Taurec ⌂, München, Dienstag, 18.05.2010, 20:57 (vor 5841 Tagen) @ BBouvier (5823 Aufrufe)
bearbeitet von Taurec, Dienstag, 18.05.2010, 21:09

Hallo!

Könnte es sein, dass gerade dann, wenn ein Szenario X mit sehr großer
Bestimmtheit
öffentlich vertreten wird, dieses niemals so eintrifft?

Hinzuzufügen ist noch, daß wir mit unseren Szenarien nie den Kern der Sache treffen, denn
- Schauungen sind unscharf
- Schauungen werden verfälscht als Prophezeiungen tradiert
- Prophezeiungen werden von jedem anders verstanden und gedeutet.
- Hinzu kommt eine Dunkelziffer Fälschungen.

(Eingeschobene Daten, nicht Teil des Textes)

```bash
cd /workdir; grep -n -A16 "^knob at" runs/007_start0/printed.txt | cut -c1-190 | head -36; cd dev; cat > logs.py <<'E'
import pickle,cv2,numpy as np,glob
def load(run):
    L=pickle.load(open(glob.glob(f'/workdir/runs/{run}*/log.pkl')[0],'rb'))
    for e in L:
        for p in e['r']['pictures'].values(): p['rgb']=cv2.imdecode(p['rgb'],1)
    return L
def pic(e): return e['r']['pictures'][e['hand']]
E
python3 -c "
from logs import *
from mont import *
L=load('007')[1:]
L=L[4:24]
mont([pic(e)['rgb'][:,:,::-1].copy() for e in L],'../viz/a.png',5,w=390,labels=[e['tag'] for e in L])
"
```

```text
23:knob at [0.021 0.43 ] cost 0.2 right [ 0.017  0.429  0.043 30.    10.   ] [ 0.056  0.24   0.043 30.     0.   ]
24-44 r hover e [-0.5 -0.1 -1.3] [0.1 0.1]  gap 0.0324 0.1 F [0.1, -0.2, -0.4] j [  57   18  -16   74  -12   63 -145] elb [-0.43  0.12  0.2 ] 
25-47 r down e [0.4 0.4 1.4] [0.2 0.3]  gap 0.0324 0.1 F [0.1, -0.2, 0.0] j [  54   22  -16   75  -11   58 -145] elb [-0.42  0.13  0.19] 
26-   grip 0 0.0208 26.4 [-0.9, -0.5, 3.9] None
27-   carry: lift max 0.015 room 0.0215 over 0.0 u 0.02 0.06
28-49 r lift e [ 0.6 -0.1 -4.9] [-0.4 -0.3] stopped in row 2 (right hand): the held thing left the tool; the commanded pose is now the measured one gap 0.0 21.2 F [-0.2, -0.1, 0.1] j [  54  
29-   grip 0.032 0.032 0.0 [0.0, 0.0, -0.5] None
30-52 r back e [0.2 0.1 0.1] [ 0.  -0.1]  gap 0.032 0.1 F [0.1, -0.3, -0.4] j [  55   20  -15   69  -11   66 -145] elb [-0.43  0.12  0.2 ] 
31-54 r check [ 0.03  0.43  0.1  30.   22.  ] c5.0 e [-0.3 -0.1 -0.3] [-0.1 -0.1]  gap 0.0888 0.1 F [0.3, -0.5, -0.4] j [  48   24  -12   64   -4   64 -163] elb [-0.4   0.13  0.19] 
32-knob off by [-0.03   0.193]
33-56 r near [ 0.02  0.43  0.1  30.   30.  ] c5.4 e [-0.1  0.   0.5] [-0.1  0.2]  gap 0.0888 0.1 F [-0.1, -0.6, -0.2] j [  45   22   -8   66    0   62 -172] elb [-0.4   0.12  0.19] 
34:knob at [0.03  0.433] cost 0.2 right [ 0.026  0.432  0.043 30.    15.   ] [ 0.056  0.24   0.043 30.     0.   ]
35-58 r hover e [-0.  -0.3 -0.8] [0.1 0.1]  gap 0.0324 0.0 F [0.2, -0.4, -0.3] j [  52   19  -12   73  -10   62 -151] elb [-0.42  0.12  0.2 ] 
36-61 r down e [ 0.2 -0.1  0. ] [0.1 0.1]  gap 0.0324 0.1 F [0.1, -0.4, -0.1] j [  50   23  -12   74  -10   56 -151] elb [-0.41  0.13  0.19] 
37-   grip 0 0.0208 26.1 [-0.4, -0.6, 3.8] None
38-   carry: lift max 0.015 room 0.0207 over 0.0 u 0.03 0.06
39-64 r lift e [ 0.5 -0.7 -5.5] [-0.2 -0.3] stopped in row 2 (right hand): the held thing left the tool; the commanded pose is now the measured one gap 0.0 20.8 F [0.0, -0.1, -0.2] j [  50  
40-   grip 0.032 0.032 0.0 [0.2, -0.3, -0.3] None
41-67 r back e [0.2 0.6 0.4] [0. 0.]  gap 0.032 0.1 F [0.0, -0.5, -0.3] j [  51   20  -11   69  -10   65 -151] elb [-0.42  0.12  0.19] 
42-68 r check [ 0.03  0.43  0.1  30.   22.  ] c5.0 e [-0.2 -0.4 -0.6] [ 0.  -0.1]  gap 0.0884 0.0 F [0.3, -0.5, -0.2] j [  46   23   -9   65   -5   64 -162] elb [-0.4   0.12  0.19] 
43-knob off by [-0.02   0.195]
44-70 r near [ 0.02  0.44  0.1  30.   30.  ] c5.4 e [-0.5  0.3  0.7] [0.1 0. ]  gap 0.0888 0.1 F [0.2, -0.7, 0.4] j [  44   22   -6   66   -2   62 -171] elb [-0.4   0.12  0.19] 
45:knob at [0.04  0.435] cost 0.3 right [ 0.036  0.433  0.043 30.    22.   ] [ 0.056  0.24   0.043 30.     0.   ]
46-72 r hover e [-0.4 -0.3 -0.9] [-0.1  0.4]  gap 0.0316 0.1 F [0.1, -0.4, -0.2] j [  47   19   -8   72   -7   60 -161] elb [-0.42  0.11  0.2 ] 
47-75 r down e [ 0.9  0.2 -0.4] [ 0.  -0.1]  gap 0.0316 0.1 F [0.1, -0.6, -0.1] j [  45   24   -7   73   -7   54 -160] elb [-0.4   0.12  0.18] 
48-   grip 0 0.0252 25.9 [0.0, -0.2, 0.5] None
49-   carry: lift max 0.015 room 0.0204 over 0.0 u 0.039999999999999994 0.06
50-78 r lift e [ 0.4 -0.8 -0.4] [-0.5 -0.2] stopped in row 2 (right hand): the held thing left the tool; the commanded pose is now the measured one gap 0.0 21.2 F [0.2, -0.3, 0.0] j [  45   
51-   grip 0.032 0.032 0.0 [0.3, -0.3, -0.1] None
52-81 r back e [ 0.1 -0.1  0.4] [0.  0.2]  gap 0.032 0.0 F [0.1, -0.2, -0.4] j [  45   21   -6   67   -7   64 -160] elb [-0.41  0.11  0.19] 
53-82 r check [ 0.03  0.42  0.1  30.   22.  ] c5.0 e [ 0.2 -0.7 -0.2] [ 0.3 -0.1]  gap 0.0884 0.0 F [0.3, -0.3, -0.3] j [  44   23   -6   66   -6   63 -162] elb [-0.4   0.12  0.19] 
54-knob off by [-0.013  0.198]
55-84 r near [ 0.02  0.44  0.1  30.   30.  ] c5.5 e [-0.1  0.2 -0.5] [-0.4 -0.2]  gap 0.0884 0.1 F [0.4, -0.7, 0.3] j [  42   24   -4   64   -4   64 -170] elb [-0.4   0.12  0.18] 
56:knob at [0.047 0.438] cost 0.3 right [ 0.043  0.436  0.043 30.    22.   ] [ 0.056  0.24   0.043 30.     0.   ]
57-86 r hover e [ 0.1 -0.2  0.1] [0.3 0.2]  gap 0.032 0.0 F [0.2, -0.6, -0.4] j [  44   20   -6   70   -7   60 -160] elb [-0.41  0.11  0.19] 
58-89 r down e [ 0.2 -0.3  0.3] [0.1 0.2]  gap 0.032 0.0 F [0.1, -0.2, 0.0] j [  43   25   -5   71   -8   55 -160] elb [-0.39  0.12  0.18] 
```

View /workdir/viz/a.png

Die Theorien, die wir uns hier bilden, was laut Schauungen geschehen werde, sind lediglich Annäherungen an die tatsächliche Zukunft.
Insofern stimmt, daß auch ein von einer Minderheit breit erörtertes Szenario, niemals so eintrifft.
Aber die Sache, die (!) trifft ein.

Auch wir werden hier Überraschungen erleben, wenn Schauungen eintreffen, jedoch ganz anders, als immer gedacht.
Ich schätze, die groben Linien werden eintreffen, vielleicht auch die mittleren, aber je weiter es ins Detail geht, desto weiter werden die Szenarien danebenliegen.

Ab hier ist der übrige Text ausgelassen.